Renditen am Anleihemarkt Berlusconi wird für Italien immer teurer

Obwohl die EZB mit Milliardeneinsatz Anleihen aufkauft, klettern die Risikoprämien für italienische Staatsanleihen wieder in die Höhe. Der laxe Kurs von Ministerpräsident Berlusconi kommt dem Land teuer zu stehen: Ein Überblick über die jüngste Entwicklung der Risikoprämien.
1 / 7

Schönwetterpräsident: Italiens Premier Silvio Berlusconi (als Souvenirpuppe in Rom dritter von rechts) hat Haushaltsreformen wieder zurückgenommen, die er erst vor wenigen Tagen versprochen hatte. Nun verlieren auch die Währungshüter die Geduld und stellen den Reformwillen der italienischen Regierung in Frage. Die Folge: Die Risikoprämien für italienische Staatsanleihen, die auf Grund der Stützungskäufe der EZB zuletzt gesunken waren, zogen wieder steil an ...

Foto: REUTERS
2 / 7

... so kletterte die Rendite zehnjähriger Staatsanleihen wieder über die Marke von 5,5 Prozent, nachdem die EZB-Käufe die Renditen zuletzt deutlich gedrückt hatten. "Italien hat ein Problem mit der politischen Führung, nicht mit der Wirtschaftsstruktur", sagte Commerzbank-Chef Martin Blessing. Italien muss Investoren rund dreimal so hohe Zinsen zahlen wie zum Beispiel Deutschland ...

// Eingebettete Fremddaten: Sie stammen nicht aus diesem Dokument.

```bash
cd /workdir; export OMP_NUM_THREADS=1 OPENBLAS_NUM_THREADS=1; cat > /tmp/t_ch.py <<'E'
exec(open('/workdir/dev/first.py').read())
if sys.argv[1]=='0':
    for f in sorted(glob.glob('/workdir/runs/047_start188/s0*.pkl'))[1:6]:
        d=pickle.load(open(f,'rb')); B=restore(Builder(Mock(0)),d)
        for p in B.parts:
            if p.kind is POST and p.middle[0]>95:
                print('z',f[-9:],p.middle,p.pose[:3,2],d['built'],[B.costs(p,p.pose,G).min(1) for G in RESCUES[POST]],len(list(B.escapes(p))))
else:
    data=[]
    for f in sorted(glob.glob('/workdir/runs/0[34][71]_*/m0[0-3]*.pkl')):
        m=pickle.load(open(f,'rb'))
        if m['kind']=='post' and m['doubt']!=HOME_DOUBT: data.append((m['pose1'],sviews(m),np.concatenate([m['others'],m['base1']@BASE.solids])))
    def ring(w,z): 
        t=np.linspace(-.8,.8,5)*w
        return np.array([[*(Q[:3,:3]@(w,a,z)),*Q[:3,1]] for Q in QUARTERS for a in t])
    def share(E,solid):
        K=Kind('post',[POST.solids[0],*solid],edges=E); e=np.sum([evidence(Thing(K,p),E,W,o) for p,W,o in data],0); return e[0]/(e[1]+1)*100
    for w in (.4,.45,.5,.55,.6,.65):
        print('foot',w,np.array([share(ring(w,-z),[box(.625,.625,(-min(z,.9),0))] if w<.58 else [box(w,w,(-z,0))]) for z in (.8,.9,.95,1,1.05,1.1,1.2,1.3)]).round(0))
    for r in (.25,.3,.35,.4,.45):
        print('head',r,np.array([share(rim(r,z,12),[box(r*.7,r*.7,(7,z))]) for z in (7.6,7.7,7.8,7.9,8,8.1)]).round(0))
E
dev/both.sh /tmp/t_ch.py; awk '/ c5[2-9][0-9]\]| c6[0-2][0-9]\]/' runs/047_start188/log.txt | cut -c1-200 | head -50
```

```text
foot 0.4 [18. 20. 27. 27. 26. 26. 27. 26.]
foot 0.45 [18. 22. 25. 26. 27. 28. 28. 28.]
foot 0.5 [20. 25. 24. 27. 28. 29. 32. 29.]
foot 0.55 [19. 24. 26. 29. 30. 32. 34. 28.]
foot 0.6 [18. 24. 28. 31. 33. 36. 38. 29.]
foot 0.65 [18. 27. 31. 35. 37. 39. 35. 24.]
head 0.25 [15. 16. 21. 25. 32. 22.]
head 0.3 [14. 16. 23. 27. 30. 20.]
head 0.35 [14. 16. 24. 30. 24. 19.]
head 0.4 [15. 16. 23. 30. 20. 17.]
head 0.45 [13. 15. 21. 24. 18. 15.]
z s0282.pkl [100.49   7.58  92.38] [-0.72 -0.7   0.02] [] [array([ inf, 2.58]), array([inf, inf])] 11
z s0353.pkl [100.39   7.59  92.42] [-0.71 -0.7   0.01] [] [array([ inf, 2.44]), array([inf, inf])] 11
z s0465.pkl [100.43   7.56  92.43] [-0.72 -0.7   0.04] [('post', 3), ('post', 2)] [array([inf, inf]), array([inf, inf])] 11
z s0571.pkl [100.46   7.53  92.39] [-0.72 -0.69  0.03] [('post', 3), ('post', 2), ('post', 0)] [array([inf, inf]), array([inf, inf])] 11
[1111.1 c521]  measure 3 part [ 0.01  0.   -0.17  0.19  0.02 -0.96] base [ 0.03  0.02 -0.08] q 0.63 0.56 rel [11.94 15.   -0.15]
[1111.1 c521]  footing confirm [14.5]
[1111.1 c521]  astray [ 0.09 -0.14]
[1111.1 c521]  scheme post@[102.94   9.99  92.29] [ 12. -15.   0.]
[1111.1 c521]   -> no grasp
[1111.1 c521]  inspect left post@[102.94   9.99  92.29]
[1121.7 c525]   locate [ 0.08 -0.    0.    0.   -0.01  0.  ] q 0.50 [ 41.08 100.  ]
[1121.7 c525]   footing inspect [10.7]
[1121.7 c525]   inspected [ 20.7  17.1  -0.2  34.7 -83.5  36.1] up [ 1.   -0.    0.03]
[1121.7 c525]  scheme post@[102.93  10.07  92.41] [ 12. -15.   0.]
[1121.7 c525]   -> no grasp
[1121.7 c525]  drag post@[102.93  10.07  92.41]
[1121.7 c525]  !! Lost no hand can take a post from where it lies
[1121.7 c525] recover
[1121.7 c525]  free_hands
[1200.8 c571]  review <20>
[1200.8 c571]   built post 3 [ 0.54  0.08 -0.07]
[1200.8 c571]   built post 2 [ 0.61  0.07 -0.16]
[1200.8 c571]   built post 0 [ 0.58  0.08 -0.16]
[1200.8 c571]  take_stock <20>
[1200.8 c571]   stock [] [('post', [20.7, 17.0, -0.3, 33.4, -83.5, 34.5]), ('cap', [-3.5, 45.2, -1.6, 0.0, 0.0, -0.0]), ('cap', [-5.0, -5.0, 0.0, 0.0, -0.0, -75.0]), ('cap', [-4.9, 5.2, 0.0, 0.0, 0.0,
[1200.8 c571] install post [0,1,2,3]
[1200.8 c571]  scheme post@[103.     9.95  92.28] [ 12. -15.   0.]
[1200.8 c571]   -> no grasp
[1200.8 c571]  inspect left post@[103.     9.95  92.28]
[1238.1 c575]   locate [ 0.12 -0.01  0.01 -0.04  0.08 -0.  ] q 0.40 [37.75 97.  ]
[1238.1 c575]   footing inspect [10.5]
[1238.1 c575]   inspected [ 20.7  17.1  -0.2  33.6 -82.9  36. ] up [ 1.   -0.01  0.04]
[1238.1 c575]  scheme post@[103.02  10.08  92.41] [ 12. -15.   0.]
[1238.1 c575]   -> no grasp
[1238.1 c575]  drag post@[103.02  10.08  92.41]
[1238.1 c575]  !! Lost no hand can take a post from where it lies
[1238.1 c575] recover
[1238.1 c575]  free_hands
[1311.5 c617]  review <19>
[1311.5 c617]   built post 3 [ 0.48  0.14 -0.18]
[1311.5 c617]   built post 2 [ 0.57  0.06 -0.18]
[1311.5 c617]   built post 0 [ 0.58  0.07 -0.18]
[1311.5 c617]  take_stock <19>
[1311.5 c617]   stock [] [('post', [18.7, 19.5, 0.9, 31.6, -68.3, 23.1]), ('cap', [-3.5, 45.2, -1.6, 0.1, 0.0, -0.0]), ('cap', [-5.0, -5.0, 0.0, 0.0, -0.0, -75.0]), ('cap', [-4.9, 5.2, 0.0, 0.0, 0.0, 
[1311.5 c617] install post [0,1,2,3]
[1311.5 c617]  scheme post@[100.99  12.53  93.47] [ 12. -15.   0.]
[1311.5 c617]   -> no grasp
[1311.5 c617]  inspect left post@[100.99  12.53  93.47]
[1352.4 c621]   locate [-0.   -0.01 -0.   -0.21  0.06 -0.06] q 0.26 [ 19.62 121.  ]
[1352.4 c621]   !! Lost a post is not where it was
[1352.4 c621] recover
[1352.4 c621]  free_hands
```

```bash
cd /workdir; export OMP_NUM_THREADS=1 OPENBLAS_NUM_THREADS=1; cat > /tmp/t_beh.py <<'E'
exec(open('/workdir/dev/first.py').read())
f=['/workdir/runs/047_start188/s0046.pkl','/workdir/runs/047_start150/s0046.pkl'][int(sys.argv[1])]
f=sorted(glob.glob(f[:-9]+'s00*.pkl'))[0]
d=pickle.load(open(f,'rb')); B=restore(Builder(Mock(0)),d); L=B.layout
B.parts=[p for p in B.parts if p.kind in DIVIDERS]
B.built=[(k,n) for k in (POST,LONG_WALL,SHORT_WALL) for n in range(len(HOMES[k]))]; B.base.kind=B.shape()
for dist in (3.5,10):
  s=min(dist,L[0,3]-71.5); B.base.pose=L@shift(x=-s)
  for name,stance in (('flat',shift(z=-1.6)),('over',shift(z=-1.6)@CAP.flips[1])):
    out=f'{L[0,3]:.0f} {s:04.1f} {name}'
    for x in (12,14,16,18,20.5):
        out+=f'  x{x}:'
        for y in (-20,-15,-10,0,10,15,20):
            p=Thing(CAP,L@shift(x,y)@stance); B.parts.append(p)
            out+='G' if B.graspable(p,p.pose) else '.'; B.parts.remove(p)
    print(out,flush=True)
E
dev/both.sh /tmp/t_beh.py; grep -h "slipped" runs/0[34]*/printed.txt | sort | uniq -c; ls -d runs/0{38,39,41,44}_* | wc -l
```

Foto: Bloomberg / manager magazin
3 / 7

... so fiel die Rendite für die zehnjährige Bundesanleihe zu Wochenbeginn klar unter die Marke von 2 Prozent. Bereinigt um die Inflation ist die Verzinsung zehnjähriger deutscher Staatsanleihen sogar negativ. Das andere Extrem in der Euro-Zone ist Griechenland ...

Foto: Bloomberg / manager magazin
4 / 7

... die Rendite zehnjähriger Griechenland-Anleihen liegt bei fast 20 Prozent. Anders gesagt: Der Markt geht nicht mehr davon aus, dass Griechenland seine Schulden vollständig zurückzahlen kann, denn in diesem Fall würden Anleihe-Investoren ein famoses Geschäft machen. Eine ähnliche Entwicklung wie Italien ...

Foto: Bloomberg / manager magazin
5 / 7

... weisen auch die Renditen für spanische Staatsanleihen auf, die ebenfalls deutlich über 5 Prozent notieren. Spanien hat sich zum Euro bekannt, muss durch eigene Haushaltsdisziplin aber auch einen Beitrag zur Stabilität des Euro leisten. Zweistellige Renditen ...

Foto: Bloomberg / manager magazin
6 / 7

... fordern Investoren, wenn sie Portugal Geld leihen sollen. Portugal ist deshalb ebenso wie Griechenland unter den Rettungsschirm geflüchtet und wird bis Jahresende noch mit neuen Krediten in Höhe von rund 78 Milliarden Euro versorgt. Das Geld kommt je zu einem Drittel aus dem Rettungsfonds EFSF, dem Internationalen Währungsfonds IWF sowie dem EU-Fonds EFSM. Die Renditen von knapp 10 Prozent gelten also für Altanleihen Portugals und nicht für frisches Geld aus Mitteln des Rettungsfonds. Ein noch größeres Hilfspaket ...

Foto: Bloomberg / manager magazin
7 / 7

... in Höhe von rund 85 Milliarden Euro nutzt Irland, dessen Sparbemühungen im Gegensatz zu Italien von der EU ausdrücklich gelobt werden. Altanleihen Irlands werden nichtsdestotrotz derzeit mit einer Rendite von mehr als 8 Prozent gehandelt.